I'm confused: didn't you tell that the program does NOT use FP math?

> Starting program: f:/hackery/stat/new_stat/analyse_.exe
> 
> Program received signal SIGEMT, Emulation trap.
> 0x5535 in _control87 ()

What does "info handle SIGEMT" print?

> Breakpoint 1...
> -> n
> Exiting due to signal SIGFPE
> Coprocessor Error at eip=00001a64, x87 status=
> Program received signal SIGEMT, Emulation trap.
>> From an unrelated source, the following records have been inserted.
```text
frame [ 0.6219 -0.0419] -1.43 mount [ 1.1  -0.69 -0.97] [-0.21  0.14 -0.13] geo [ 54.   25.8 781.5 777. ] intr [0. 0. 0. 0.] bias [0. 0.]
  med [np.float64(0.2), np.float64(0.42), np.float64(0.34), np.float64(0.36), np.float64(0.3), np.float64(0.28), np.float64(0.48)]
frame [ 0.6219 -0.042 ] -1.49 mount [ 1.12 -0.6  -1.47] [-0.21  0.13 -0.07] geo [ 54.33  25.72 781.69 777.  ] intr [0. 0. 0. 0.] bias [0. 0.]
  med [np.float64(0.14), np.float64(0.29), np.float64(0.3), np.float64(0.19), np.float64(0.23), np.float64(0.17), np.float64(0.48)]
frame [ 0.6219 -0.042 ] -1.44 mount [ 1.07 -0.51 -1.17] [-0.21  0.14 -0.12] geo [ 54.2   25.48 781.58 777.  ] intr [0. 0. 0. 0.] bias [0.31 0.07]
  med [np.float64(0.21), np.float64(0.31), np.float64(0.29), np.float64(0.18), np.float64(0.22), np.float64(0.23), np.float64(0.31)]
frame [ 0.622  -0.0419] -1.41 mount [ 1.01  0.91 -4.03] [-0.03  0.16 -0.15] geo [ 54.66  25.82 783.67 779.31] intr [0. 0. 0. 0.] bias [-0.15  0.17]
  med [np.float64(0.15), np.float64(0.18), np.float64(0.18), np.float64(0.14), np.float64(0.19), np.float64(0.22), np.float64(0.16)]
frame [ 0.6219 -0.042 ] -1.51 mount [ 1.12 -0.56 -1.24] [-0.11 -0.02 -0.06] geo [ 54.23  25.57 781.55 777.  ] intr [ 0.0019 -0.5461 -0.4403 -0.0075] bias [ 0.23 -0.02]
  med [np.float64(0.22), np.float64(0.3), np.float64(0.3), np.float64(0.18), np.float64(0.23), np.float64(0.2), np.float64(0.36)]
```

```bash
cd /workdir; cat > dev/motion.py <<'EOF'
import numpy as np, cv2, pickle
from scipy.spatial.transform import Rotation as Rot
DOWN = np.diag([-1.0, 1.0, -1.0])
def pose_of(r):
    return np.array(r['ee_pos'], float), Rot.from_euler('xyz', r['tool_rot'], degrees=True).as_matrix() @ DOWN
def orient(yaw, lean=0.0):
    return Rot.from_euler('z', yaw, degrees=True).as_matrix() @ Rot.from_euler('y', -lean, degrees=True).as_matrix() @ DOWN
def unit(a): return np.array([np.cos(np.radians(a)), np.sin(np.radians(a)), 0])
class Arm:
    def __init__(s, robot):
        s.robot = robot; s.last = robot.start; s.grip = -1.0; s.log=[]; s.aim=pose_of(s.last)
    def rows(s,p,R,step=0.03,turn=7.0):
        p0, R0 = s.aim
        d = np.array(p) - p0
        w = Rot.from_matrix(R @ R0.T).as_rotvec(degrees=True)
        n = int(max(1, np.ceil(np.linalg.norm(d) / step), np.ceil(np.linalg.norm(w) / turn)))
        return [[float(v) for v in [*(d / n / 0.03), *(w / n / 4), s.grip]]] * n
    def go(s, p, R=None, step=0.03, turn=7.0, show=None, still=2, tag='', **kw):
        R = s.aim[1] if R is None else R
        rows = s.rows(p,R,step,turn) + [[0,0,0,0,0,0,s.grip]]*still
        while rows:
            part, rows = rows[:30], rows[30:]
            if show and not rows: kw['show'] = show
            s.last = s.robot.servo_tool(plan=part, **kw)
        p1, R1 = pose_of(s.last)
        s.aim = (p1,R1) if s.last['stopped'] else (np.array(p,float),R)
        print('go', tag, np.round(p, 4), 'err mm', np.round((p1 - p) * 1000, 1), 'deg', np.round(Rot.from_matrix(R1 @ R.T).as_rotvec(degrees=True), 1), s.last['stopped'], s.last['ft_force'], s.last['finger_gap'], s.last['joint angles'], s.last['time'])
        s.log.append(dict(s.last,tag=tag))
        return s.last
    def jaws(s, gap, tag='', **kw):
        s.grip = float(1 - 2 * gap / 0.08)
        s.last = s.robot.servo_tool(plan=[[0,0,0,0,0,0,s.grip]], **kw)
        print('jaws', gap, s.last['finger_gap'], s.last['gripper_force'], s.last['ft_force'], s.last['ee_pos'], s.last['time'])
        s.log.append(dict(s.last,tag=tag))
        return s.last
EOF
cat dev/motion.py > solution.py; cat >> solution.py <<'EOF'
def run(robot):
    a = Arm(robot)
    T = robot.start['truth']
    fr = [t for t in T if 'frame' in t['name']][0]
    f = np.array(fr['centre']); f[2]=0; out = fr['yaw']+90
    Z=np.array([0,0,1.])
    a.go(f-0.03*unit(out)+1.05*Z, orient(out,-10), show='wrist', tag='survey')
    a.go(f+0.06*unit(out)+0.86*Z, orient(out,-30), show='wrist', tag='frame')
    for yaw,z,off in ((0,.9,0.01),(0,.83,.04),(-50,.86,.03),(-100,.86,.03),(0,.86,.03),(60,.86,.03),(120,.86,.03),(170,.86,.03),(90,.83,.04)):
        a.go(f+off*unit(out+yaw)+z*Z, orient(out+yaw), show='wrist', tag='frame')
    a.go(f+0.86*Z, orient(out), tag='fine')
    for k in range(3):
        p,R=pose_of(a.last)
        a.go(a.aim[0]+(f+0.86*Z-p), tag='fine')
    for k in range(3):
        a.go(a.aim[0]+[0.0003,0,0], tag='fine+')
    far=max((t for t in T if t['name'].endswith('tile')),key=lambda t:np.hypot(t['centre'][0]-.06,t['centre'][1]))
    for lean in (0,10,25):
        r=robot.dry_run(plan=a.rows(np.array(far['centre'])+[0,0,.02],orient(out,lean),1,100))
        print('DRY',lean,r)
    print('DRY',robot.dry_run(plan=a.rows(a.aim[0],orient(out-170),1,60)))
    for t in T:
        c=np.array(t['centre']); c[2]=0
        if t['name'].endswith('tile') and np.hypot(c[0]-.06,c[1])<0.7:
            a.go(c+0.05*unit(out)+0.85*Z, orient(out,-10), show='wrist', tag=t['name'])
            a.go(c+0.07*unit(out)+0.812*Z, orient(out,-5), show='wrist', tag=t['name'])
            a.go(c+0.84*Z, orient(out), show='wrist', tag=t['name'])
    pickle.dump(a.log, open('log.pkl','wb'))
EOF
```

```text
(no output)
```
This is a known problem: breakpoints sometimes cause programs that are 
debugged under an FP emulator to crash.  Note that the FAQ still has this 
caveat in section 12.10:

   Some problems still remain, though, even in v2.03: if you use the 
   stock `emu387.dxe' FP emulator while debugging floating-point programs or
   debug programs that call `alarm' or `setitimer' library functions, the 
   program will sometimes crash with `SIGSEGV'.

> Ideas?

Try "handle SIGEMT nostop noprint".

> Another little bug: N.B. the line after SIGFPE where "status=". I
> suspect the line "00c1" after my last "c" is supposed to be output
> earlier.

That's because the status is retrieved by a call to _status87, which 
triggers a no-coprocessor exception.  When an exception is triggered, 
GDB gets control and prints whatever it has to say; the result of the
call to _status87 is not printed until the debuggee is resumed.

So I don't think this is a bug.

> 2. If I #define OFFS to 1024 in my program, it hangs (both on DOZE
> 6.22 and WINDOZE 98) after printing out the results from the first
> call to AX=0x7303 (and funny things start to appear at top of the
> screen). Isn't the transfer buffer at least 2kiB?

It's 2KB at least, and 16KB by default (you didn't stubedit your program 
to use a smaller transfer buffer, did you?).

> Or is there some other bug somewhere that I don't see?

Probably ;-)

> #define OFFS (270)
>   sprintf( tmp_path, "%c:/", drive );
>   _put_path( tmp_path );
>   _farsetsel( _dos_ds );
>   for( i = 0; i < 0x100; i++ )
>   {
>     _farnspokeb( OFFS + i, 0 );
>   }

This last loop writes over 0x100 bytes of DOS memory, starting at the 
address 0:OFFS.  You probably meant to write to _tb_segment:OFFS instead, 
as overwriting low DOS memory sounds like a bad idea ;-)  I'd say this
is better:

  for (i = 0; i < 0x100; i++)
  {
    __farnspokeb (_tb_segment*16 + OFFS + i, 0);
  }

As an aside, I'd suggest not to use printf in a function that manipulates 
the transfer buffer, since printf itself puts things into the transfer 
buffer.  The resultant bugs can drive you crazy.  I usually switch to 
cprintf in such cases: better be safe than sorry.